W tym momencie jego wnuk włączył się do rozmowy. Przeklęte dzieciaki zawsze podsłuchują kiedy dorośli rozmawiają. No dobra, też był już pełnoletni, ale nie miał za grosz kultury w tym momencie.
- Dziadku, nie martw się, zostanę tutaj. I tak nie chcę nawet wracać w pobliże miasta. Szczególnie po tym ...
- A niech Cię. - Zaśmiał się. - Widzę, że szybko wracasz do sił. - Tym razem starał się mówić z pełną troską i poklepał chłopaka po ramieniu. - Skoro chcesz tu zostać proszę bardzo, ale nie zostawię Cię tutaj tak po prostu. Zaczekajcie chwilę.

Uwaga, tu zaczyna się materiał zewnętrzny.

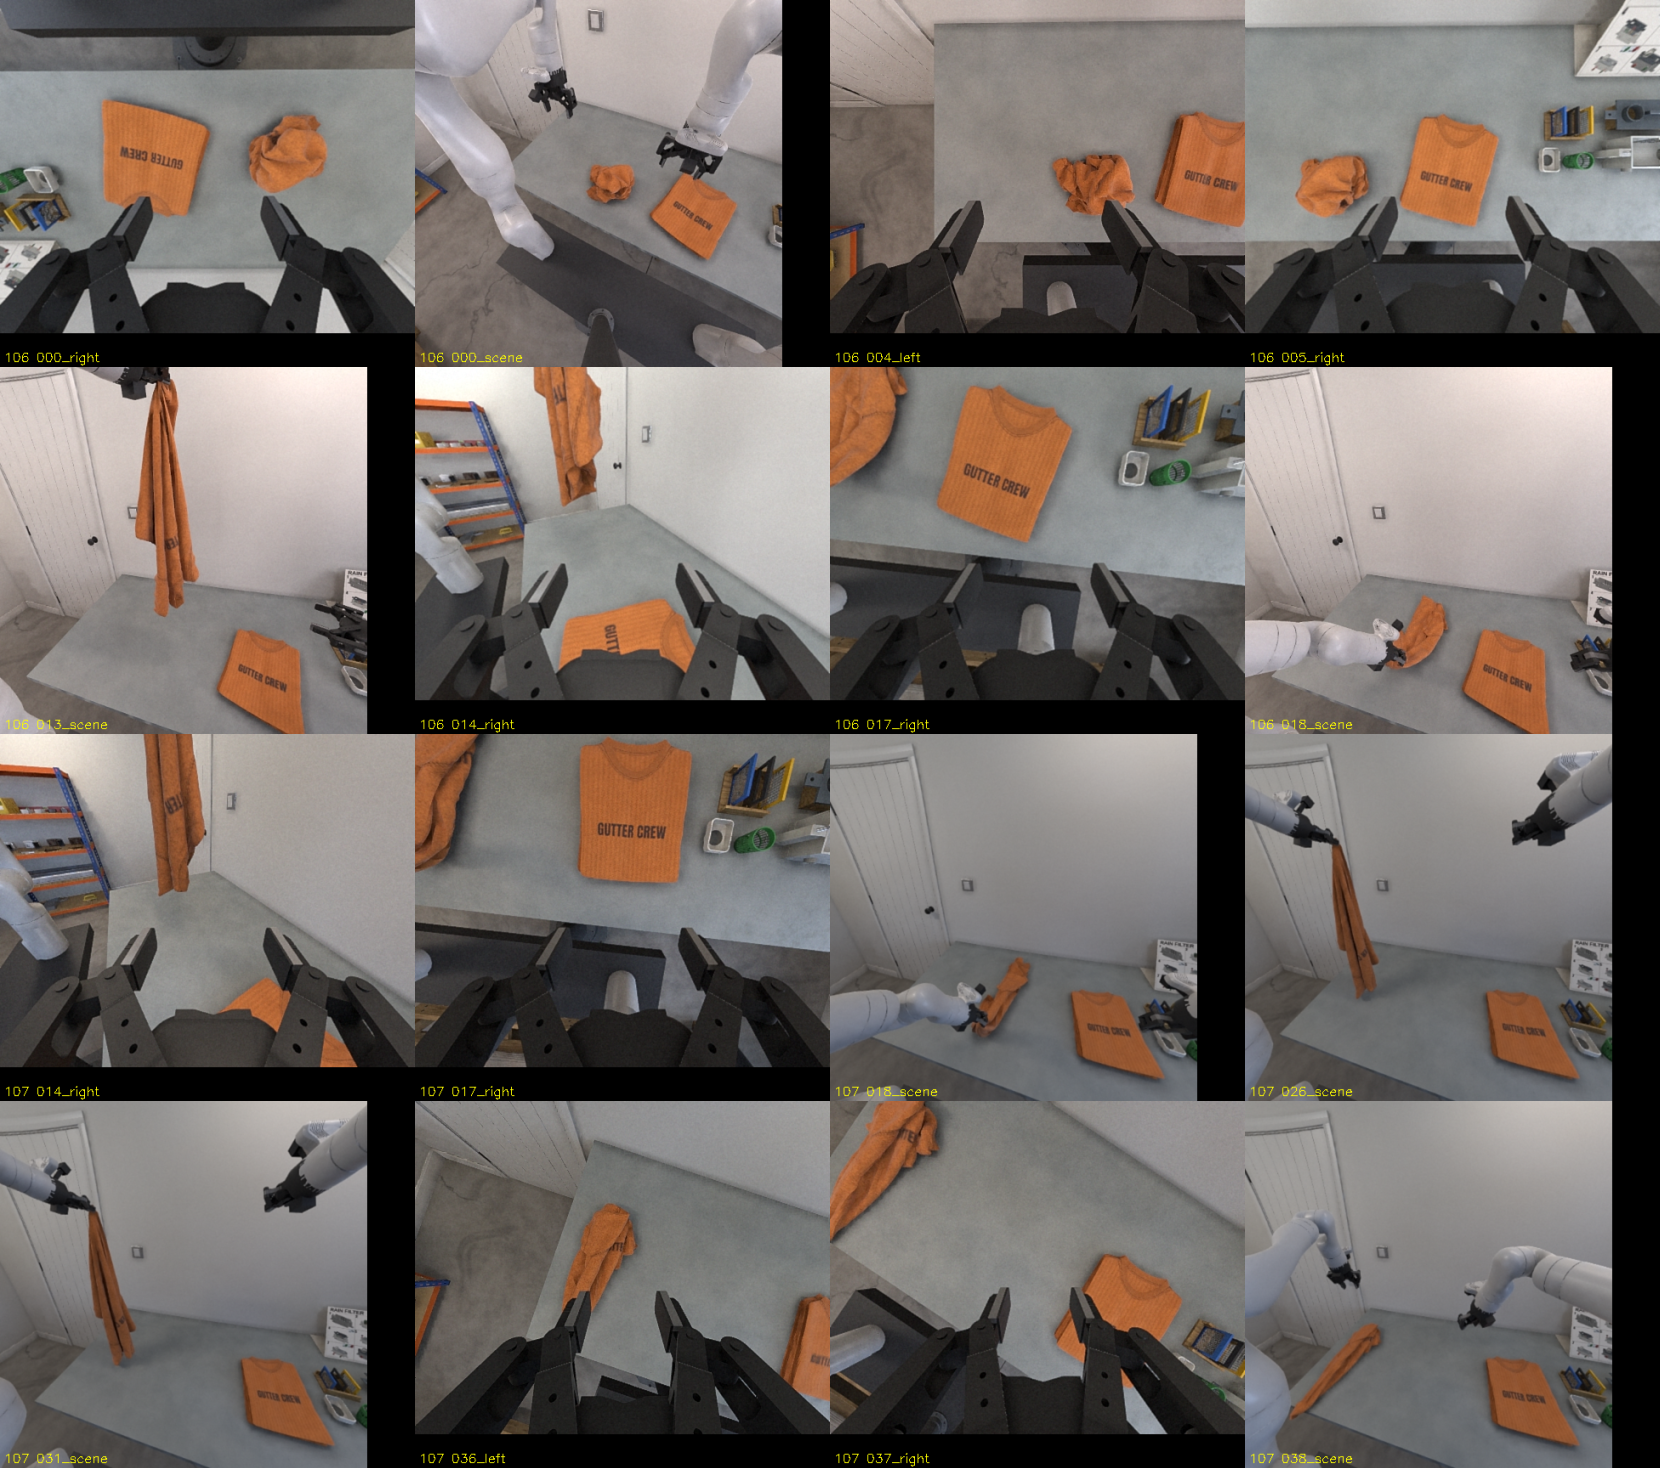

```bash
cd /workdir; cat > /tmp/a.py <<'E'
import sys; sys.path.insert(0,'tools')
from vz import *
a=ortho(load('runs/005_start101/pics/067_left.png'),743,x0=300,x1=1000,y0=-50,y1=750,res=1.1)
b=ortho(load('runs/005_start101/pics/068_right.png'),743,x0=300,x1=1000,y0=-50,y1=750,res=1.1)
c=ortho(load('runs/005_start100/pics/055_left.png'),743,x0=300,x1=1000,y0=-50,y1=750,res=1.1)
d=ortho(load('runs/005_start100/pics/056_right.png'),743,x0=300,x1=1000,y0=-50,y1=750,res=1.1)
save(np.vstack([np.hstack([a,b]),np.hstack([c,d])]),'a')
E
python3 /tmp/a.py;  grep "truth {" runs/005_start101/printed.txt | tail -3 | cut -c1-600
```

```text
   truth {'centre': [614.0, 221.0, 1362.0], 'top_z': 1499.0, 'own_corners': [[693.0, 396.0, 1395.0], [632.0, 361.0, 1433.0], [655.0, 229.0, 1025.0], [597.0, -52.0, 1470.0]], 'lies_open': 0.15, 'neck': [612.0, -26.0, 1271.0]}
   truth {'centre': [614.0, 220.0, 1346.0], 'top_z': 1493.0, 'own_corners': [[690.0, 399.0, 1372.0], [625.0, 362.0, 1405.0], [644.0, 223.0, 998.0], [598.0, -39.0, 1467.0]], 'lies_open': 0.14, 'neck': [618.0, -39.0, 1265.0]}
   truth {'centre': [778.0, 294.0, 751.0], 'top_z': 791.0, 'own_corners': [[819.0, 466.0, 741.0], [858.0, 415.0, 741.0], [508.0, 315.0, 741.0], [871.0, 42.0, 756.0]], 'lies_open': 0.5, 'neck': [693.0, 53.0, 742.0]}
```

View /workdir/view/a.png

To powiedziawszy wyszedł i tak szybkim krokiem jak tylko zdołał podszedł do samochodu. Rozglądał się nerwowo całą drogę, jakby chodził po centrum Kabulu i miał na głowie zamontowaną chorągiewkę z amerykańską flagą. Złapał ze skrzyni pickupa strzelbę i zdobyczną kuszę, które zabrał ze sobą do domu.
- Tim, weź swoją pukawkę. Masz tu też całe pudełko amunicji. - Powiedział podając chłopakowi. - Pamiętasz, że celujemy w głowę, prawda? W szpitalu to podziałało.
- Nathan, chłopcze, weź tą kuszę. - Wręczył drugiemu młodzieńcowi zdobytą w lesie broń. - Nie wiem, czy kiedykolwiek strzelałeś, więc wybrałem coś czym nie zrobisz sobie krzywdy na pewno.
Tutaj wyraźnie spojrzał na Panią domu, upewniając się czy aby na pewno to usłyszała, po czym dodał tak, aby jednak jego słowa do niej nie dotarły.
- Pssst, chłopaki. Pamiętajcie, że nie chcemy uszkodzić eksponatów w tym muzeum. To że są brzydkie jak trupy nie znaczy, że trzeba do nich od razu strzelać.


Chwilę później kobieta znów się odezwała.
- Gdyby ktoś chciał pojechać ze mną byłabym wdzięczna... trochę głupio przyznać, ale ja... hm... mam pewne lęki przed wodą...
~Lęk przed wodą! A to Ci niespodzianka dopiero. Boi się tych chodzących trupów jak nic!~ Zaśmiał się w duszy staruszek. Niemniej jednak poczuł się w obowiązku ochronić kobietę, a już tym bardziej dzieci jeśli zdołają je wywieźć z miasta.
- Może Pani na mnie liczyć. Ale najpierw skoczę po swój sztucer do samochodu. - W odpowiedzi na spojrzenia jeszcze dziwniejsze, niż kiedy pierwszy raz przyniósł broń dodał rozbawiony. - Spokojnie, mój arsenał na tym już się skończy. Nie mam składnicy broni na kołach.